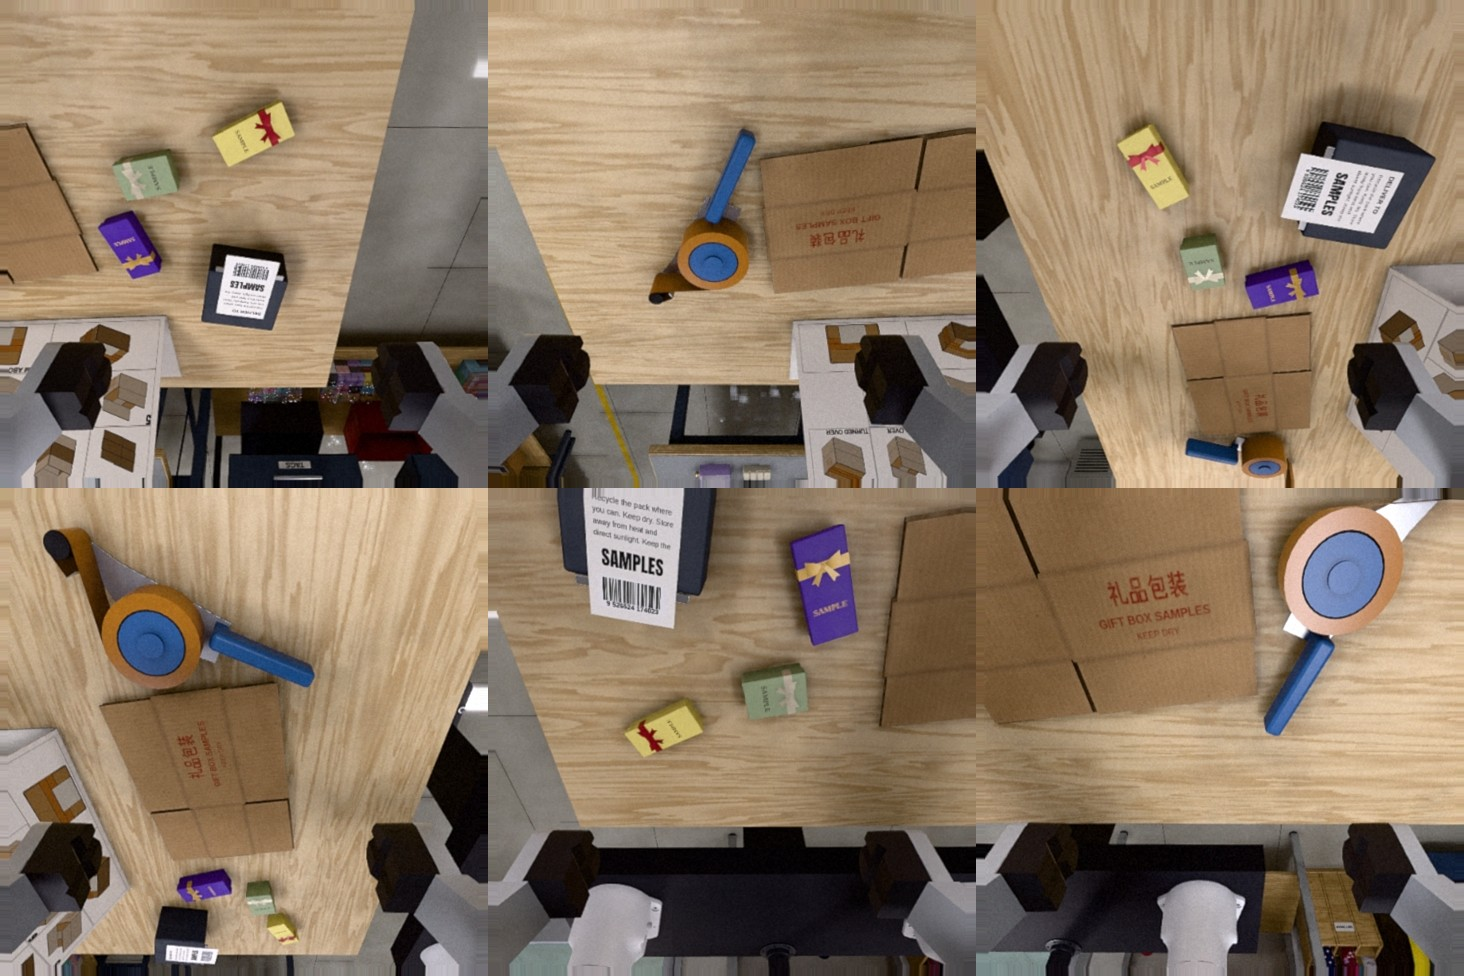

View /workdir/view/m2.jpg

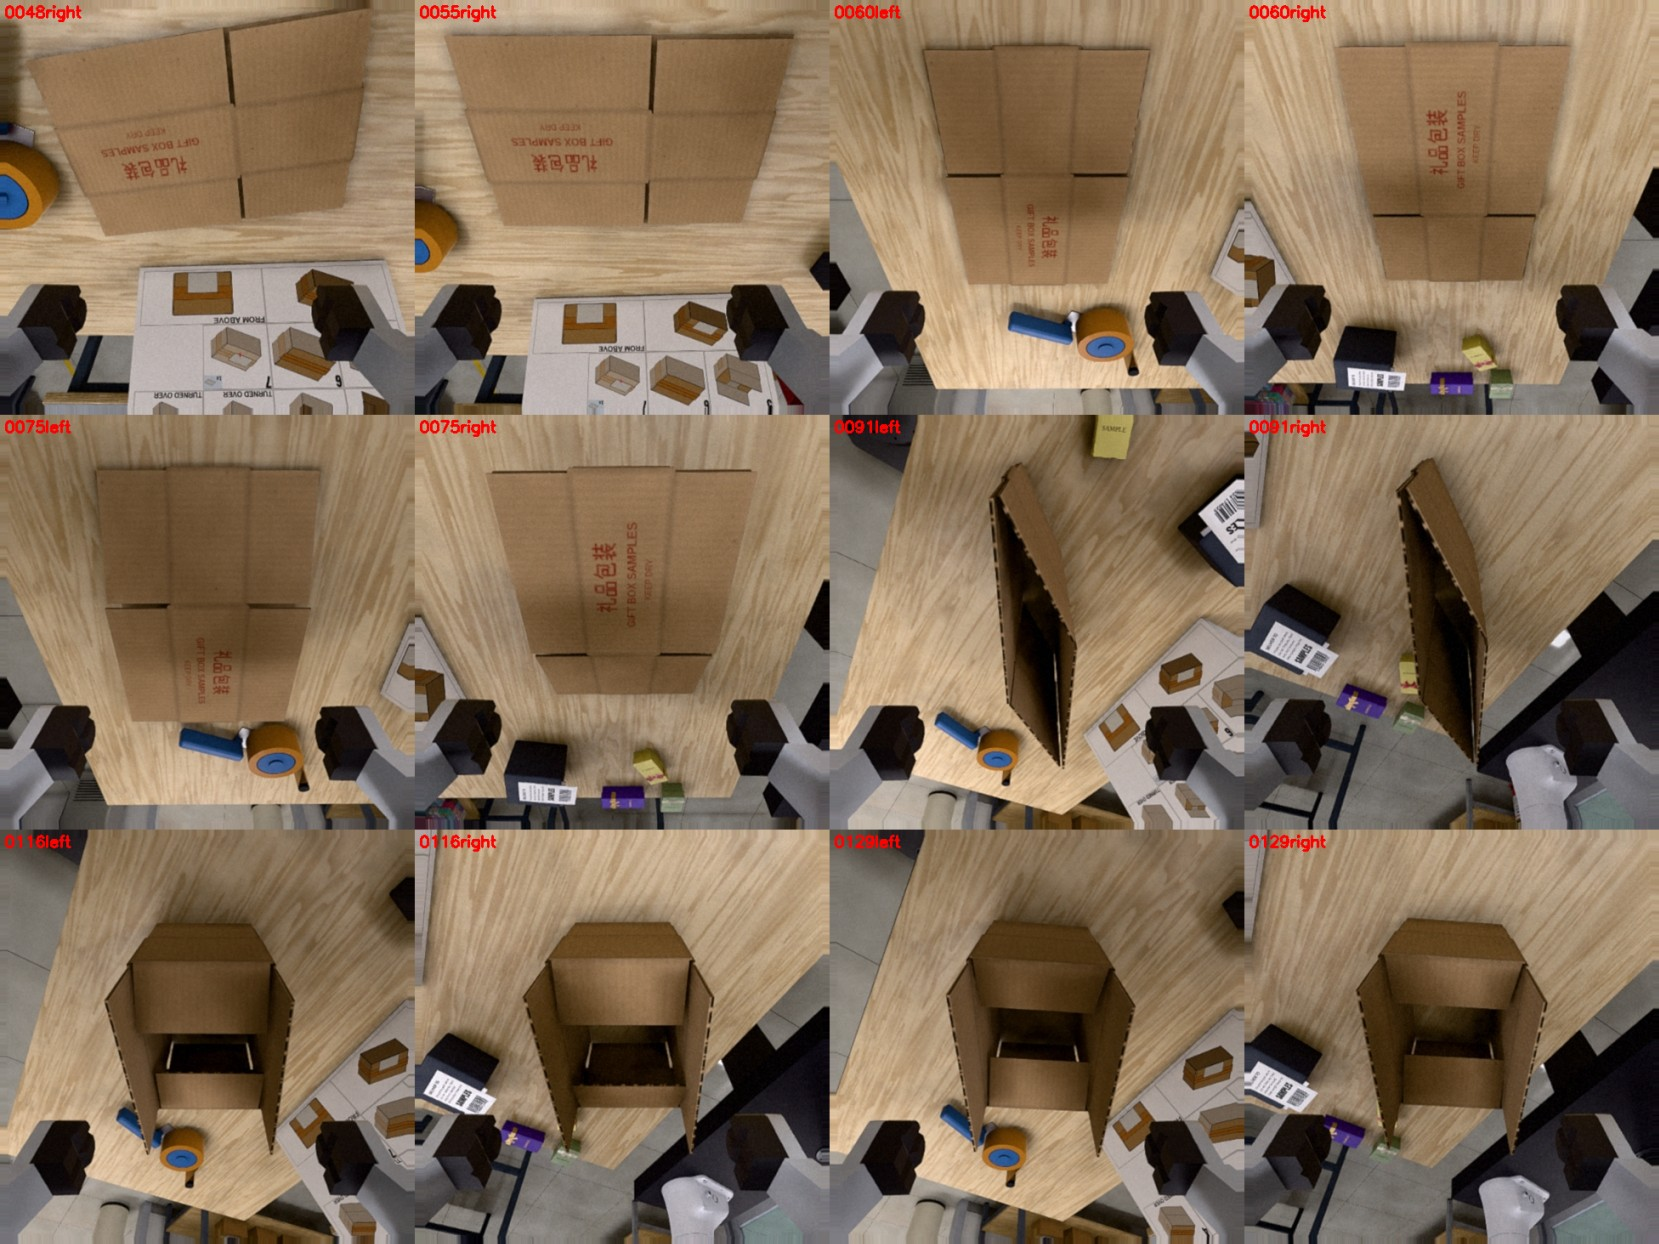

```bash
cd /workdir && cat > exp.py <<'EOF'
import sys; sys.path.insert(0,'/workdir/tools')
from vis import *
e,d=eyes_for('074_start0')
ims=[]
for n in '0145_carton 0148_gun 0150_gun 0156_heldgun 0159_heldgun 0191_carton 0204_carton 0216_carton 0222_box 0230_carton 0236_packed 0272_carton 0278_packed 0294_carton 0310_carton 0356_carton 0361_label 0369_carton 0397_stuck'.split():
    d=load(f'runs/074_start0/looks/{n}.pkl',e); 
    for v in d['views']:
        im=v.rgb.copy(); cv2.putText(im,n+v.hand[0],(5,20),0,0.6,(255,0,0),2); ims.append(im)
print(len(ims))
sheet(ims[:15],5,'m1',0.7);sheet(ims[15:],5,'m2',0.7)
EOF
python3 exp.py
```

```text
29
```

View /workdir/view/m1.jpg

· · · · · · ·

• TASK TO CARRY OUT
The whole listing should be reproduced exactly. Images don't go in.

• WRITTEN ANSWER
View /workdir/view/m2.jpg


```bash
cd /workdir && cat > exp.py <<'EOF'
import sys; sys.path.insert(0,'/workdir/tools')
from vis import *
e,d=eyes_for('074_start0')
ims=[]
for n in '0145_carton 0148_gun 0150_gun 0156_heldgun 0159_heldgun 0191_carton 0204_carton 0216_carton 0222_box 0230_carton 0236_packed 0272_carton 0278_packed 0294_carton 0310_carton 0356_carton 0361_label 0369_carton 0397_stuck'.split():
    d=load(f'runs/074_start0/looks/{n}.pkl',e); 
    for v in d['views']:
        im=v.rgb.copy(); cv2.putText(im,n+v.hand[0],(5,20),0,0.6,(255,0,0),2); ims.append(im)
print(len(ims))
sheet(ims[:15],5,'m1',0.7);sheet(ims[15:],5,'m2',0.7)
EOF
python3 exp.py
```

```text
29
```

View /workdir/view/m1.jpg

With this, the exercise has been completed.